Tinnitus Habituation

Tinnitus Habituation

Tinnitus Habituation

We will discuss the types of habituation therapies that are available and what we like to do in our clinic in Minnesota.

A bakery Example of Habituation, which we wish we didn’t have!

An easy example of habituation is when you first walk into a bakery you smell the delicious smells of baking. If you worked in the bakery or were there for a long time, you would no longer smell the bakery as you have habituated to the buttery deliciousness. In this case, it is not a bad response of smelling deliciousness as we would like to keep smelling. But you get the point.

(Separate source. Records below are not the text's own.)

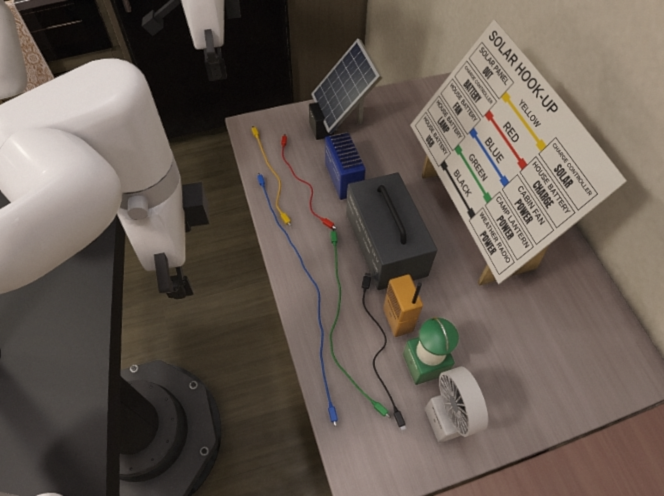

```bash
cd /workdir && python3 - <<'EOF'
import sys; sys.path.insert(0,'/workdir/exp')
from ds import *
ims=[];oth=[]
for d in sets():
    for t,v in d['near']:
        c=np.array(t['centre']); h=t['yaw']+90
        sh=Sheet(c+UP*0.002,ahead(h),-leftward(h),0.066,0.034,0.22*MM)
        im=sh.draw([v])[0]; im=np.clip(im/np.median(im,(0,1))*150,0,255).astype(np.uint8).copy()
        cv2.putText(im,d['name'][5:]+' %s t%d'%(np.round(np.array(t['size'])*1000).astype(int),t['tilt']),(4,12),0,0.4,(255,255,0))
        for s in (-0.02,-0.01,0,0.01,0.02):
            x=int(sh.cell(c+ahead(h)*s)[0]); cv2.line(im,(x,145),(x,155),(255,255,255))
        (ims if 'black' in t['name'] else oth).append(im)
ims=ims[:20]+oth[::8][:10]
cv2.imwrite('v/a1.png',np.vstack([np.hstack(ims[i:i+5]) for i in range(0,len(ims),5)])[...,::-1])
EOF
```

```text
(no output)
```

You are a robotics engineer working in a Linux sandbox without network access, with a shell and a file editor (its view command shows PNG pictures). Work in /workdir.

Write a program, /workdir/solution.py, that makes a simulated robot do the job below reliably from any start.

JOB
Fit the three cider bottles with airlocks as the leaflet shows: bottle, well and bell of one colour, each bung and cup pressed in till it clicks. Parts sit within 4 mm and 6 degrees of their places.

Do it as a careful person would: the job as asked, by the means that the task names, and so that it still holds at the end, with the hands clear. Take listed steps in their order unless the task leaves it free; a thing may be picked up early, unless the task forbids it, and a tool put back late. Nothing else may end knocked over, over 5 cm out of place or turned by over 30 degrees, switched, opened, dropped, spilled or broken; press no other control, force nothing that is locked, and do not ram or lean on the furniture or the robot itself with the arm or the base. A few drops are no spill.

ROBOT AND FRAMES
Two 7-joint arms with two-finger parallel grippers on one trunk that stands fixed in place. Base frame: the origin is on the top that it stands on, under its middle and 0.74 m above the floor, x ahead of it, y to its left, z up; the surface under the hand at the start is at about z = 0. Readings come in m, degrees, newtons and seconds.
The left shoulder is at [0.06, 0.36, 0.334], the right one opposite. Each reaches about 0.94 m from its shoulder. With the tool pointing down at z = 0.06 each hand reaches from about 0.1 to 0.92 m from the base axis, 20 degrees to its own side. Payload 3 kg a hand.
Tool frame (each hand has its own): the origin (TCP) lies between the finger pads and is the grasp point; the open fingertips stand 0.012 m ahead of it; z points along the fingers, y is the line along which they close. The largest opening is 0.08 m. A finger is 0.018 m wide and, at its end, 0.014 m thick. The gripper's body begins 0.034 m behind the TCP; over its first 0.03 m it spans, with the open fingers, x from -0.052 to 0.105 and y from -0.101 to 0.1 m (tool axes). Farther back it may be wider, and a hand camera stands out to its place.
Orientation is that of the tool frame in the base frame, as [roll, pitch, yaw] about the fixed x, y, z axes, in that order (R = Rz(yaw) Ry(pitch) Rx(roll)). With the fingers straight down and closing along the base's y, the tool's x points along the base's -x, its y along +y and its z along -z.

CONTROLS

Habituation for something we don’t want

Because we don’t like tinnitus and the constant ringing in our ears, we want the sound to go away. The more we want the sound to go away and that it doesn’t go away we have a response that is less than desirable. The response can increase our stress, cause anxiety, and distract us from the good things in life. Because of the constant ringing, if not mindful of the stressful emotional response, it can turn into other undesirable, unhealthy outcomes.

Habituation therapy for tinnitus is when we work on trying to “ignore” or like in the case of the bakery, not hear (smell) the ringing anymore after some time.

We want to learn how to live with tinnitus in a mindful manner. In this definition, we talk about habituation as a psychological response to something that causes emotion or disruption in a person’s behavior. We would like the emotional response to be of calming nature to not worry about what is being heard in the case of tinnitus.
Habituation in tinnitus is then the addition of some other “sound” that floods the response to ignore the undesirable sound of the tinnitus.

Here are some of the following “sounds” that can help habituate to the undesirable.

1. Noise maskers – these can be played through apps, the phone, and other such products that can play noise including a fan. Noise maskers can also be in hearing devices or blue tooth streamers.  They can also be on the level of modulated noise that sounds like ocean waves. Ocean waves in some devices can modulate faster or slower. Noise can be unfiltered and hence called white noise or of different filters such as pink, Brownian, blue, and so on. We notice that many people we have worked with chose the noise masker like the modulated “ocean” type noise.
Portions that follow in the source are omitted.